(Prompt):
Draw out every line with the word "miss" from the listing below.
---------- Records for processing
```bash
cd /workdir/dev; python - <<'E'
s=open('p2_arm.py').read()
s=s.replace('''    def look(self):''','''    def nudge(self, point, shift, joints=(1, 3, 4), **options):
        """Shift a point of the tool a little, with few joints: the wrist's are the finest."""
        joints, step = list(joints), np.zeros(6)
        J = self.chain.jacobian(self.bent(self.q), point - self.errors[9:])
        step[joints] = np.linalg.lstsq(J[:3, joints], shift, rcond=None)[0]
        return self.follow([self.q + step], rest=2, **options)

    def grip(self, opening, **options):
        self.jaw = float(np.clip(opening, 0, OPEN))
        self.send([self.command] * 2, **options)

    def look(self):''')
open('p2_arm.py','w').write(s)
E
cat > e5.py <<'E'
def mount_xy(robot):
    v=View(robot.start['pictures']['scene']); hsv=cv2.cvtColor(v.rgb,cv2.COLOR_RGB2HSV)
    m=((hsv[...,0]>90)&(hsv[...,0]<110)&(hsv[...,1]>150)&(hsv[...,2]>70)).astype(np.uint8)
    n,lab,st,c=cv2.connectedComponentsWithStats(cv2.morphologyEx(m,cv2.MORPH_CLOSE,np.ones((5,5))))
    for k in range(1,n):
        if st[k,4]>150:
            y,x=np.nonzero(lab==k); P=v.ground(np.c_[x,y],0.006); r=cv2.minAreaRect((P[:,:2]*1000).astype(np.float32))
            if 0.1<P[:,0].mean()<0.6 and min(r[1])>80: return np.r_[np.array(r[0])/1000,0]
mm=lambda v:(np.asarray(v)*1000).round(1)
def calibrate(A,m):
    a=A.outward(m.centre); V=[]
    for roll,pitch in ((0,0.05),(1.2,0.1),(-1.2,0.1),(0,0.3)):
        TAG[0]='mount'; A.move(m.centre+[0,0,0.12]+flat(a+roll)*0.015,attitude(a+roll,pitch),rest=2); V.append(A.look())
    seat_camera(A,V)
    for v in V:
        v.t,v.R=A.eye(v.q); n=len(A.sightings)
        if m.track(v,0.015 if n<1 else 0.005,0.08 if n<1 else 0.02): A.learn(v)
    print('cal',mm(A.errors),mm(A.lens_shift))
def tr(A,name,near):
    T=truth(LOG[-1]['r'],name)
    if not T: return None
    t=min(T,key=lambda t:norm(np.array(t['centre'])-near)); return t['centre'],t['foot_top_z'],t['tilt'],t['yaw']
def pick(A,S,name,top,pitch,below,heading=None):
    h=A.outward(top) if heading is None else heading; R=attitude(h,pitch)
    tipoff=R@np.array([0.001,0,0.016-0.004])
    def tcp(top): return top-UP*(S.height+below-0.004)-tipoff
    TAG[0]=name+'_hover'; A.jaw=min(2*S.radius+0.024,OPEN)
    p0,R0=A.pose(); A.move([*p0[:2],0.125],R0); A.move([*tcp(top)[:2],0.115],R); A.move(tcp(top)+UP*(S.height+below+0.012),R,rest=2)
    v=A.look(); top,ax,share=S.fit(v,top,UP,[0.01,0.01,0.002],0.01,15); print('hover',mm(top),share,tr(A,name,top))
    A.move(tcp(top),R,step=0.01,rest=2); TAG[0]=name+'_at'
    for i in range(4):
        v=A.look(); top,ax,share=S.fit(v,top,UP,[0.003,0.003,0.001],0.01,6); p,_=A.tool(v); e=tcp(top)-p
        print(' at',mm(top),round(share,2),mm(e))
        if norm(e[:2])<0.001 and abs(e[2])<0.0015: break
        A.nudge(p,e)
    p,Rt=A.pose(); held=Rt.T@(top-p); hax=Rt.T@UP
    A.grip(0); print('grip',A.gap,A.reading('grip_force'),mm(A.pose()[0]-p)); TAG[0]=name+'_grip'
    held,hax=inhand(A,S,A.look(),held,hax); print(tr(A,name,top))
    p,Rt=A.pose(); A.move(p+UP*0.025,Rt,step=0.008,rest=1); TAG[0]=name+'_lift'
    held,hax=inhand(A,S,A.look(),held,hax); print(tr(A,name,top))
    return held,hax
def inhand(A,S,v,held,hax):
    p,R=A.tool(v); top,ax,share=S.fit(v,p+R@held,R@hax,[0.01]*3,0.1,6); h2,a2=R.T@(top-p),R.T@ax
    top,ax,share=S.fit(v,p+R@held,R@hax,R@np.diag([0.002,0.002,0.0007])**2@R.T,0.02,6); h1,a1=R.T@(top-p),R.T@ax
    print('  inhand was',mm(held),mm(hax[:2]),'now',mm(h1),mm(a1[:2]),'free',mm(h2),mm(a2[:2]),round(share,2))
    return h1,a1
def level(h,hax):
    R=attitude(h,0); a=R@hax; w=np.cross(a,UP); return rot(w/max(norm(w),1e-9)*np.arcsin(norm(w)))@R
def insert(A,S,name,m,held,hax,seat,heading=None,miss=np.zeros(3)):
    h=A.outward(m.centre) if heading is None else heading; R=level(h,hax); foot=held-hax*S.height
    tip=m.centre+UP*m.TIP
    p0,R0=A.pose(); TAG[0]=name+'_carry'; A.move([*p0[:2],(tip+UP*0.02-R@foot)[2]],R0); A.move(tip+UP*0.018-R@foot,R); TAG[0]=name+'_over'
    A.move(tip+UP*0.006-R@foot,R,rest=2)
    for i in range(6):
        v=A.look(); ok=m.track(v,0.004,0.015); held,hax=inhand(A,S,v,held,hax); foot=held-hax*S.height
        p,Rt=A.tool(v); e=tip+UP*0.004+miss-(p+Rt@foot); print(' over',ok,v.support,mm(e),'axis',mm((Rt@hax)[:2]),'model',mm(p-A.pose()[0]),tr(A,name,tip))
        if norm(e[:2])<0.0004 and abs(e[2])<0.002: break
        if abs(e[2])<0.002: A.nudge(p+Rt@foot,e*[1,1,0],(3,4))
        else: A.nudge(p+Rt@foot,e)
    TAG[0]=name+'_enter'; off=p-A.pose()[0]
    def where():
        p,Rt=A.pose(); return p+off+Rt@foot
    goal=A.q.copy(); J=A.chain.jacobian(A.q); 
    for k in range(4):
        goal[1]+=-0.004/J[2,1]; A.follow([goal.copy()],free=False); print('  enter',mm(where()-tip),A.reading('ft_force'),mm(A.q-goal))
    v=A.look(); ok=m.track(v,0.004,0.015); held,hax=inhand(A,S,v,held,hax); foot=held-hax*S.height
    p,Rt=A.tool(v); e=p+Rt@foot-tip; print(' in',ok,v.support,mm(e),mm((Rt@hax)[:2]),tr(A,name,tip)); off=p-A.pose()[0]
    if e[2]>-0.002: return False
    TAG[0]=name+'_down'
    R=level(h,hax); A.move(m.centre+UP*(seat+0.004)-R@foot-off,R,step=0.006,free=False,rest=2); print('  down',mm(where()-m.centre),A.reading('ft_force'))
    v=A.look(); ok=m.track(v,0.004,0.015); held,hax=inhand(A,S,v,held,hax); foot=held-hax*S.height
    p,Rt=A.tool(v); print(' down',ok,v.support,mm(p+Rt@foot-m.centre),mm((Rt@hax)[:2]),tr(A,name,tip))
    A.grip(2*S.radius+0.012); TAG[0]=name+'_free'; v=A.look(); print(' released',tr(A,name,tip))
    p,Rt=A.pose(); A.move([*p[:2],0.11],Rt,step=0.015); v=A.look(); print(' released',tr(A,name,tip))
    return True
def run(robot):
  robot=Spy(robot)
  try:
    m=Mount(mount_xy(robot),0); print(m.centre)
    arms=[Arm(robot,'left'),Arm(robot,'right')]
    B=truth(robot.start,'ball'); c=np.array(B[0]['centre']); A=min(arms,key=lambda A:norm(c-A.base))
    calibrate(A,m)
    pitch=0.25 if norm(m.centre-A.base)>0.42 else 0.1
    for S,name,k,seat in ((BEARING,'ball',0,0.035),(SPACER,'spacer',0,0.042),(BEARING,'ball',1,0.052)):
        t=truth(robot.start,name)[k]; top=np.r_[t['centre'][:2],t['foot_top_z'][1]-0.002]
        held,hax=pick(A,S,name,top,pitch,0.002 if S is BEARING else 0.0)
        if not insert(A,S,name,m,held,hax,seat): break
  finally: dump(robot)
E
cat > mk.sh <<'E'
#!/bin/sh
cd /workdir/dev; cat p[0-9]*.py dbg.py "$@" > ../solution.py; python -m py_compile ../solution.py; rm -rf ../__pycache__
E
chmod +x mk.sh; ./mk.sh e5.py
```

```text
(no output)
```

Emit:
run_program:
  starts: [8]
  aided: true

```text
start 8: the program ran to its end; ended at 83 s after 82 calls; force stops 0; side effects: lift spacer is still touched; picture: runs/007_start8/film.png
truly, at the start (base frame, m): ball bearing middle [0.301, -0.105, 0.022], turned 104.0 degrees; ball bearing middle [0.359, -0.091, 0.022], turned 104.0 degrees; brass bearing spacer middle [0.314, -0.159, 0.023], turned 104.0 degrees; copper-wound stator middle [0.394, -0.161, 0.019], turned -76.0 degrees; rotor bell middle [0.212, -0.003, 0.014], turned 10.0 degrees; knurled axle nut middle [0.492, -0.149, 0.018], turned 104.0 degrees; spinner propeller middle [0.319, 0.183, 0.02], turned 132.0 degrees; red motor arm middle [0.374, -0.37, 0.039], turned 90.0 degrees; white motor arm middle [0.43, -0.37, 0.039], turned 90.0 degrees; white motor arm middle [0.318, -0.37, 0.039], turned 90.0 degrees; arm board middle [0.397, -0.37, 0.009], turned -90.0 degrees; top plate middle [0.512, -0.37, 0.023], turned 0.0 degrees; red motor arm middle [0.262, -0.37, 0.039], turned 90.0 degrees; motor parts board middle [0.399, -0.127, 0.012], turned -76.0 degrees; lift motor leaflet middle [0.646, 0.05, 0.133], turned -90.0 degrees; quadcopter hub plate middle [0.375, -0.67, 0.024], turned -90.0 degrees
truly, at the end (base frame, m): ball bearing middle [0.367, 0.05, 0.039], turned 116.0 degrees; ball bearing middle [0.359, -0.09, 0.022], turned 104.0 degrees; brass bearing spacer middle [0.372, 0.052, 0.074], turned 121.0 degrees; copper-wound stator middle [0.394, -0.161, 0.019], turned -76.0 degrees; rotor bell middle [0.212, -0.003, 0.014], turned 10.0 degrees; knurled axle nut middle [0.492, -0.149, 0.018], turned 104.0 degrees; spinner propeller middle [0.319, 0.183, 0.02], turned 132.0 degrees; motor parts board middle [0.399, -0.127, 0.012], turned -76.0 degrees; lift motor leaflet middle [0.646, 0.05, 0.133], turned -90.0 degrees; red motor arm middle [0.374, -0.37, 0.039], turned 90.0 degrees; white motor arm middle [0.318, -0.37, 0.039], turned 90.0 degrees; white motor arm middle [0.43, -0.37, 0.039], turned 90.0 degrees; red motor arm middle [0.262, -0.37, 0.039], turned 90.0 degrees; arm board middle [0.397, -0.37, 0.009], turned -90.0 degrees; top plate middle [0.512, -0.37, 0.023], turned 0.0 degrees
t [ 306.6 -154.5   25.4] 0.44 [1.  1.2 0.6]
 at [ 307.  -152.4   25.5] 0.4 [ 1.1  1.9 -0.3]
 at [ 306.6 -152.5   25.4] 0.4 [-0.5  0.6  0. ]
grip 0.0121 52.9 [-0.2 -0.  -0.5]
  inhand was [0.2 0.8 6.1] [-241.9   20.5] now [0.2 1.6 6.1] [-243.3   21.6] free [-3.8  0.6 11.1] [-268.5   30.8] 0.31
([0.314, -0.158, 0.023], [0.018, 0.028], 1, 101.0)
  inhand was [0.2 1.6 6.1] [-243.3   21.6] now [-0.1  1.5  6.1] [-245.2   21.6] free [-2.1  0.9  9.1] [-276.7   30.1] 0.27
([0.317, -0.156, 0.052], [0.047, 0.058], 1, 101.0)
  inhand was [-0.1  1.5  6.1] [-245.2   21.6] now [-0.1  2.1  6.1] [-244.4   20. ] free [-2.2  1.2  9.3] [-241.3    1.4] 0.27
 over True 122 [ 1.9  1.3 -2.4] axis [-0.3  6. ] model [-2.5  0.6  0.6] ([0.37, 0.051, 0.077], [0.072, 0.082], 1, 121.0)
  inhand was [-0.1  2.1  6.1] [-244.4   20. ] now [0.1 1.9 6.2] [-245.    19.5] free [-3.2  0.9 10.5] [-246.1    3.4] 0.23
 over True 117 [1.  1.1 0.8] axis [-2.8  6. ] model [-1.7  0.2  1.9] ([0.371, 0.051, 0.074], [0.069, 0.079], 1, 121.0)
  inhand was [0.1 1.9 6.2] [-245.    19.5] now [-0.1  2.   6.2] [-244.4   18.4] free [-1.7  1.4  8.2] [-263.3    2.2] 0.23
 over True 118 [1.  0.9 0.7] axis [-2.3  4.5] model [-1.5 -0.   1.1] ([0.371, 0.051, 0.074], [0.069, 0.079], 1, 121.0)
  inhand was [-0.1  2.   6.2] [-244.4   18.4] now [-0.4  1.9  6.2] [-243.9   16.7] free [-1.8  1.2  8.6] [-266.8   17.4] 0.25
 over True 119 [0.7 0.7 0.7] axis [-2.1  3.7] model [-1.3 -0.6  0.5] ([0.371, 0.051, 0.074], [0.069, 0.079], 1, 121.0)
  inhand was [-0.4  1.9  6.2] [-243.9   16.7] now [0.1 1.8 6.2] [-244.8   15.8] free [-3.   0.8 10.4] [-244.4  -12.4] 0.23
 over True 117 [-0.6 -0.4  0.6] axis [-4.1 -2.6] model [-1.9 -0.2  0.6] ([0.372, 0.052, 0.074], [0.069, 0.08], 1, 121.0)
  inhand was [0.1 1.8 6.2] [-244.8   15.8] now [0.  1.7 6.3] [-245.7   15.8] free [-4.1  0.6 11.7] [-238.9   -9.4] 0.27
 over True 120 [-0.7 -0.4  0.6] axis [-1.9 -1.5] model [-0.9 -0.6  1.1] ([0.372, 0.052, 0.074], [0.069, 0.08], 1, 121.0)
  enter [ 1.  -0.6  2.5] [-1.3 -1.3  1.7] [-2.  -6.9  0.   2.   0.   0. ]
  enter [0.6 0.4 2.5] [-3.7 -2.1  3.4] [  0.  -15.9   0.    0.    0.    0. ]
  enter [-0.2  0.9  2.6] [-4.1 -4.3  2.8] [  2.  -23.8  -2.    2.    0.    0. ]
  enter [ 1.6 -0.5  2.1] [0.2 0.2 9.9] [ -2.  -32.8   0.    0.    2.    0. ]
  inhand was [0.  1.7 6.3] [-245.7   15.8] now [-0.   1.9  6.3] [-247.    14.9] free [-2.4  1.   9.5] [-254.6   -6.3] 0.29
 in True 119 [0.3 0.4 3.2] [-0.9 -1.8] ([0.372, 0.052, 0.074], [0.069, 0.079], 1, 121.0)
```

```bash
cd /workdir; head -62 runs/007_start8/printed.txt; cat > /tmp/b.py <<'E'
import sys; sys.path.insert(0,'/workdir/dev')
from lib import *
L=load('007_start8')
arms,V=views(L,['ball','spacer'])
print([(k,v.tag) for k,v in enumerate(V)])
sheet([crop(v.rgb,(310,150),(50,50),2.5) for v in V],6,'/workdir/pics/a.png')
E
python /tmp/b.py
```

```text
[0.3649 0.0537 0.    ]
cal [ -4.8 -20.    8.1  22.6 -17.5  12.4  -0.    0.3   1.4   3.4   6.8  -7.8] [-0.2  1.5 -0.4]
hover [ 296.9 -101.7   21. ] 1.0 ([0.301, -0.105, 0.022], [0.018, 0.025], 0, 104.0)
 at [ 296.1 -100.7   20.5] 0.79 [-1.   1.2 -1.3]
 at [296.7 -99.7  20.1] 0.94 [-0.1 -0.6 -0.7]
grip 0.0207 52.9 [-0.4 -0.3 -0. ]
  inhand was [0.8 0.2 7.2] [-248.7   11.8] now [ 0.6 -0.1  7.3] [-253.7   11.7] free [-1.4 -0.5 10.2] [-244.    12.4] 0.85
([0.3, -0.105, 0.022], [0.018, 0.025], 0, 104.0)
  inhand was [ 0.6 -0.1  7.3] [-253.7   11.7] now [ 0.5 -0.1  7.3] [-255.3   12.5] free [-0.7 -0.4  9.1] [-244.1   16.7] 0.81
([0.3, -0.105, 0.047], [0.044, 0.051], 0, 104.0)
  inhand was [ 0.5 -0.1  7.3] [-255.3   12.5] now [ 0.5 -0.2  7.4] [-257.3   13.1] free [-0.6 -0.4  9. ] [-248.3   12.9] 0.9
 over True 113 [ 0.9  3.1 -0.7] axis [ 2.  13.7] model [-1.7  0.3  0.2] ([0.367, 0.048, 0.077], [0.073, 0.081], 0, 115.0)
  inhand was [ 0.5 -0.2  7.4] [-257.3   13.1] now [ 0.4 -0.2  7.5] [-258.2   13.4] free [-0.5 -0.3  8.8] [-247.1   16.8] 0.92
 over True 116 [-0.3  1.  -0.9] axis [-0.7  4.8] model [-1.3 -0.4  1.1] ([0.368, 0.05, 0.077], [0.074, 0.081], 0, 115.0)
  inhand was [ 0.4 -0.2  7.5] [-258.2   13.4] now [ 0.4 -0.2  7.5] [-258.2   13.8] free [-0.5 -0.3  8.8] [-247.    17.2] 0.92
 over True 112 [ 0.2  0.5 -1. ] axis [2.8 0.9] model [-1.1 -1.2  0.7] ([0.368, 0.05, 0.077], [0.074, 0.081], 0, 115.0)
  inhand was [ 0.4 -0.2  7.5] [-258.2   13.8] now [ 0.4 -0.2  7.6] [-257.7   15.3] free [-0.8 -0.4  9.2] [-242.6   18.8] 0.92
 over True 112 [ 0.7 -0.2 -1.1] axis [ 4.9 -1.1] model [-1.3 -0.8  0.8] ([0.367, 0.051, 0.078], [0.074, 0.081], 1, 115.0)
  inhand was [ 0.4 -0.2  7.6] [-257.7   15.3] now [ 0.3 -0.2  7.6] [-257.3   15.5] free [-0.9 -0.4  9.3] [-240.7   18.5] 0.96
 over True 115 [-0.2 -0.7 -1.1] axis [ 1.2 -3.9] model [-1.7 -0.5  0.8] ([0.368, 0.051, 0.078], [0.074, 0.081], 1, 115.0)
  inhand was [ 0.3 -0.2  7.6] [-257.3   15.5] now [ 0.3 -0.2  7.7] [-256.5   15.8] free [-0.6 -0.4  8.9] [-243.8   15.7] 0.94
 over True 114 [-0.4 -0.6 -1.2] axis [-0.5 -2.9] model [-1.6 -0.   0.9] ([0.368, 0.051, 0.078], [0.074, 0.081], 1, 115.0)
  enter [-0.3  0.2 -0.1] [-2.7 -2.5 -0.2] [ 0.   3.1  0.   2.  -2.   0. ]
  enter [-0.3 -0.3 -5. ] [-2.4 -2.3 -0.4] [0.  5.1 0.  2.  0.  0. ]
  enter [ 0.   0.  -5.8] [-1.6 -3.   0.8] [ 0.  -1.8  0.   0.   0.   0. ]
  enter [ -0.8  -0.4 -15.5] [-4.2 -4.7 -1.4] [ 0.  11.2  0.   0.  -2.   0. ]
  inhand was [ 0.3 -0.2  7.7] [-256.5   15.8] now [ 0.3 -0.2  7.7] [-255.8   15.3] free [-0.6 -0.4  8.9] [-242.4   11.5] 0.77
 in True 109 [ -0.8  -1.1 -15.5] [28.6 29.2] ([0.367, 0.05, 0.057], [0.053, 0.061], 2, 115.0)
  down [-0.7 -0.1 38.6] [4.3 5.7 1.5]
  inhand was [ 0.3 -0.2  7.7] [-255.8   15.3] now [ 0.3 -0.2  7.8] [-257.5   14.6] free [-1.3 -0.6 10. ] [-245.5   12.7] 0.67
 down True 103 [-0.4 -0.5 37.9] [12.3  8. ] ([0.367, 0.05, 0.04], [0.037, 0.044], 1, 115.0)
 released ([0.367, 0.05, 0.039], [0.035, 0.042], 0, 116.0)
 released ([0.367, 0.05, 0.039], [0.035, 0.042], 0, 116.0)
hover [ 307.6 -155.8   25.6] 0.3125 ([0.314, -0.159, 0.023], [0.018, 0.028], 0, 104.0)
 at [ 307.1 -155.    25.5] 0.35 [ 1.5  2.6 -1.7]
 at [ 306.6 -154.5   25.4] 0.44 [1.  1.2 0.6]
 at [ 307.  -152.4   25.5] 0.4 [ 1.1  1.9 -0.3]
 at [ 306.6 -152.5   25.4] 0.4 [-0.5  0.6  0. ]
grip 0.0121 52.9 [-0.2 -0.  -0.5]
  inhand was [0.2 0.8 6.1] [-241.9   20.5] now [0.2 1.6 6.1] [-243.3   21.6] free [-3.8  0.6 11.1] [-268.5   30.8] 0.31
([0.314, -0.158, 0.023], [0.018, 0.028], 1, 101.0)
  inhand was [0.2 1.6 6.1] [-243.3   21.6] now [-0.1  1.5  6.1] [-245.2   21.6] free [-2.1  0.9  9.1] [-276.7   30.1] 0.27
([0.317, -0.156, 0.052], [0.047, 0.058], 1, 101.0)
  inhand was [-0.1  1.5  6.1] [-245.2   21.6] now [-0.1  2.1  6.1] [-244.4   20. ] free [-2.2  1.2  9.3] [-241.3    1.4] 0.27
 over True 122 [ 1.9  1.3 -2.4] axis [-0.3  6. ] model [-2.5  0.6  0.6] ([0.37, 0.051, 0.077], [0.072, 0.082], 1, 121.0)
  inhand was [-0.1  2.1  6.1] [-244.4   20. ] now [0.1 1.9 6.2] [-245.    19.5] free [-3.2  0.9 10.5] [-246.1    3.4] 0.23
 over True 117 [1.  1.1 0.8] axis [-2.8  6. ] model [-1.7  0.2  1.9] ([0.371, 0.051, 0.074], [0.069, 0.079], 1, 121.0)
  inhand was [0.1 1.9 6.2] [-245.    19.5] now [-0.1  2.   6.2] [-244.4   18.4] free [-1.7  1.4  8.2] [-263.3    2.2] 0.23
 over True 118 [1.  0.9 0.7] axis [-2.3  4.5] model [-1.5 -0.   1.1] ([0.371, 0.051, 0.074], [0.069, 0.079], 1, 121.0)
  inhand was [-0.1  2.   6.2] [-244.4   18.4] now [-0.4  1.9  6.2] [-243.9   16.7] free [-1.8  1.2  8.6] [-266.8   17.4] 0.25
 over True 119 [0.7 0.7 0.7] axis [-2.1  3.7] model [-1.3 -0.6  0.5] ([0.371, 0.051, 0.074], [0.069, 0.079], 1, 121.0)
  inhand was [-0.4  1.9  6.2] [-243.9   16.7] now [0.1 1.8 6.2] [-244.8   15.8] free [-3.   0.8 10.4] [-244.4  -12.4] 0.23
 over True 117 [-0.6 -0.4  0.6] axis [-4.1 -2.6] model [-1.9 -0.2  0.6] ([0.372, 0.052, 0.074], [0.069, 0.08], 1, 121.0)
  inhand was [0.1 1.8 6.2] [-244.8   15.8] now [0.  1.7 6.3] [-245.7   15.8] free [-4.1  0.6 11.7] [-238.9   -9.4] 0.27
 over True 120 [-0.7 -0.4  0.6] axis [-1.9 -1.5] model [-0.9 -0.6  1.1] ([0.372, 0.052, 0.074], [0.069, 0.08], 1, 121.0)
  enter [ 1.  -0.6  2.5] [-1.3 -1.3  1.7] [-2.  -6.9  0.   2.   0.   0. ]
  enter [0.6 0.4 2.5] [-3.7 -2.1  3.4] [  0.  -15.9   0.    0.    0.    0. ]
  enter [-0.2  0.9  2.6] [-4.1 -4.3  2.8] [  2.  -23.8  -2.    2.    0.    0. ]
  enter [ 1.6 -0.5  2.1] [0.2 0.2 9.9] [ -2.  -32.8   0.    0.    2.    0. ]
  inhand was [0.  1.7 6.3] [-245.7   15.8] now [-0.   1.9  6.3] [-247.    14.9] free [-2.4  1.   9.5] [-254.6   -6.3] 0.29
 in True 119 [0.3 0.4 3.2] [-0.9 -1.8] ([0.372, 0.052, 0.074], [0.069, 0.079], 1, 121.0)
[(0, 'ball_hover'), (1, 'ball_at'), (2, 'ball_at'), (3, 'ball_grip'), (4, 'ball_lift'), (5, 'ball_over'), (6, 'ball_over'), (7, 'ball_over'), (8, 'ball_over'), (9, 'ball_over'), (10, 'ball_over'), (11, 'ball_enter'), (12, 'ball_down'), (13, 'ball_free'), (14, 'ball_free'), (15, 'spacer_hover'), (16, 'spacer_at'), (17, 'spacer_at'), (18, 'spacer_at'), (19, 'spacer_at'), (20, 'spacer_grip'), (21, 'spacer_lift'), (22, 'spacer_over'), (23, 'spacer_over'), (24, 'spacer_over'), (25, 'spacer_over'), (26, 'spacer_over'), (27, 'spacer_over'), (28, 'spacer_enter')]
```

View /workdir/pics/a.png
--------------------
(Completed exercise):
def insert(A,S,name,m,held,hax,seat,heading=None,miss=np.zeros(3)):
        p,Rt=A.tool(v); e=tip+UP*0.004+miss-(p+Rt@foot); print(' over',ok,v.support,mm(e),'axis',mm((Rt@hax)[:2]),'model',mm(p-A.pose()[0]),tr(A,name,tip))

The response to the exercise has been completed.